Yes but not at runtime

Could you give an example of what you're trying to archive?

April 15, 2021
On 4/15/21 1:56 PM, mw wrote:

>>> I wanted to find out if it is possible to create classes dynamically.
>>
>> out of curiosity: Why you would like to do this? I cannot think of a
>> use case for this - this is why i ask.
>
> In response to user input?

That's a different question because creating a class is different from creating instances (objects) of existing classes.

> again, one can manually dispatch, but is there a way to avoid this
> tediousness?

H. S. Teoh showed methods where lookup keys are known at compile time and are used to generate e.g. a switch statement.

I have a system where the main logic of the program has no idea what types are out there. All it has is a lookup table. (Uncompiled pseude code follows.)

struct Functions {
  void * function deserialize(ubyte[] bytes);
  void function process(void* input, void* output);
  void function serialize(ubyte[] bytes);
}

shared Functions[string] registration;

So, the main logic uses user input to look up what the functions are:

  auto funcs = registration[userInput];

And applies those functions to some data at runtime.

This is "dynamic" because registration is populated by the 'shared static this()' blocks of unknown modules that are loaded dynamically (and in my case conditionally):

module foo;

// This struct is what this module is about:
struct Foo {
  // ...
}

// The module registers itself with the main lookup system when loaded:
shared static this() {
  register("my lookup string",
           Functions(&deserializer!Foo,
                     &processor!Foo,
                     &serializer!Foo));
}

Note that registered functions are template instances tailored for this specific type. However, the main logic has no klowledge of individual modules, not even the templates like 'deserializer': It only knows about a lookup table that contains some function pointers.

I haven't used object creation functions above but that can be added to Functions as well.

Ali

April 16, 2021

On Thursday, 15 April 2021 at 20:56:18 UTC, mw wrote:

>

In response to user input?

e.g. createObject(userInputString);

what if user enter "Cthulhu"?

if you say "i will check user input",
then you know list of possible inputs,
then you can use some compile-time technics.

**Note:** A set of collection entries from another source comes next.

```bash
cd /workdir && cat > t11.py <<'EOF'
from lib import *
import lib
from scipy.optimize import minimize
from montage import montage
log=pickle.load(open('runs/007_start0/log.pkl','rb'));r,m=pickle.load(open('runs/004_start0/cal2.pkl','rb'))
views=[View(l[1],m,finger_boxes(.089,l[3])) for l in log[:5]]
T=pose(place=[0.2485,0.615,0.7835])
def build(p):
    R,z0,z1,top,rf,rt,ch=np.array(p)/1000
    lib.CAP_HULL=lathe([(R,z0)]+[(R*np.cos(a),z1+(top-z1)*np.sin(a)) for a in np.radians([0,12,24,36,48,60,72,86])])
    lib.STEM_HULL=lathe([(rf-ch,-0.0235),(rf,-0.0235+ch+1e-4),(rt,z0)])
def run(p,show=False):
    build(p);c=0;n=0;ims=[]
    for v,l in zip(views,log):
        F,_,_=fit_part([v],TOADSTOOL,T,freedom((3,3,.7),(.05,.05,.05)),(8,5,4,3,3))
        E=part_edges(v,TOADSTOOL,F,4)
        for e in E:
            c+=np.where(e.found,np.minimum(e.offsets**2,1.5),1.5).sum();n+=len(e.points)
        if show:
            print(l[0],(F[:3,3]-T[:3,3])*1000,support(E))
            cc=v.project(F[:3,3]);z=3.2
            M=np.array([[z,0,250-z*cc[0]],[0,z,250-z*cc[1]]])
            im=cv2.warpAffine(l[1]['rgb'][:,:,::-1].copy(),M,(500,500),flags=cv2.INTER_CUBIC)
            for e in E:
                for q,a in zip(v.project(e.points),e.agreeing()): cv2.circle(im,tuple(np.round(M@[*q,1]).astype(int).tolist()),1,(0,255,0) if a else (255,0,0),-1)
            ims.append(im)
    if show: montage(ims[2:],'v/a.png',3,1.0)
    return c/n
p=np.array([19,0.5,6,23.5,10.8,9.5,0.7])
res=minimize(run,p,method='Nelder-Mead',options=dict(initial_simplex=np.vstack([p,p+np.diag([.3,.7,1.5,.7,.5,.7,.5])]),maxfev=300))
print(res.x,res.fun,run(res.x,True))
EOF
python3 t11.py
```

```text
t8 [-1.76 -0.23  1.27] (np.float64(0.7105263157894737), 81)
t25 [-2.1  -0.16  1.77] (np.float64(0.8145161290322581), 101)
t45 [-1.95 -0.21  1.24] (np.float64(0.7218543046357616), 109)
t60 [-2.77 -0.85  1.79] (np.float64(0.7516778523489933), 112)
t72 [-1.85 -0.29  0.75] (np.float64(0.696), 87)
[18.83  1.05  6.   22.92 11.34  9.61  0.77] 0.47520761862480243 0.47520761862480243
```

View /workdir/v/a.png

if you dont know possible user inputs,
and user can input anything,
then questions raised:

  • what is object Cthulhu meaning?
  • what properties and methods it has?
    etc...
April 16, 2021

On Thursday, 15 April 2021 at 22:06:23 UTC, Jack wrote:

>

On Thursday, 15 April 2021 at 17:48:02 UTC, Imperatorn wrote:

>

On Thursday, 15 April 2021 at 16:39:30 UTC, Kagamin wrote:

>

On Wednesday, 14 April 2021 at 20:38:16 UTC, Mario wrote:

>

[...]

String mixins is D replacement of macros for code generation.
Works like this:

mixin("class MyDynamicClassName { }");
MyDynamicClassName cls = new MyDynamicClassName;

Yes but not at runtime

Could you give an example of what you're trying to archive?

One example would be a repl

April 16, 2021

On Friday, 16 April 2021 at 08:31:27 UTC, Imperatorn wrote:

>

One example would be a repl

That has little to do with what OP meant.

April 16, 2021

On Friday, 16 April 2021 at 18:42:35 UTC, Kagamin wrote:

>

On Friday, 16 April 2021 at 08:31:27 UTC, Imperatorn wrote:

>

One example would be a repl

That has little to do with what OP meant.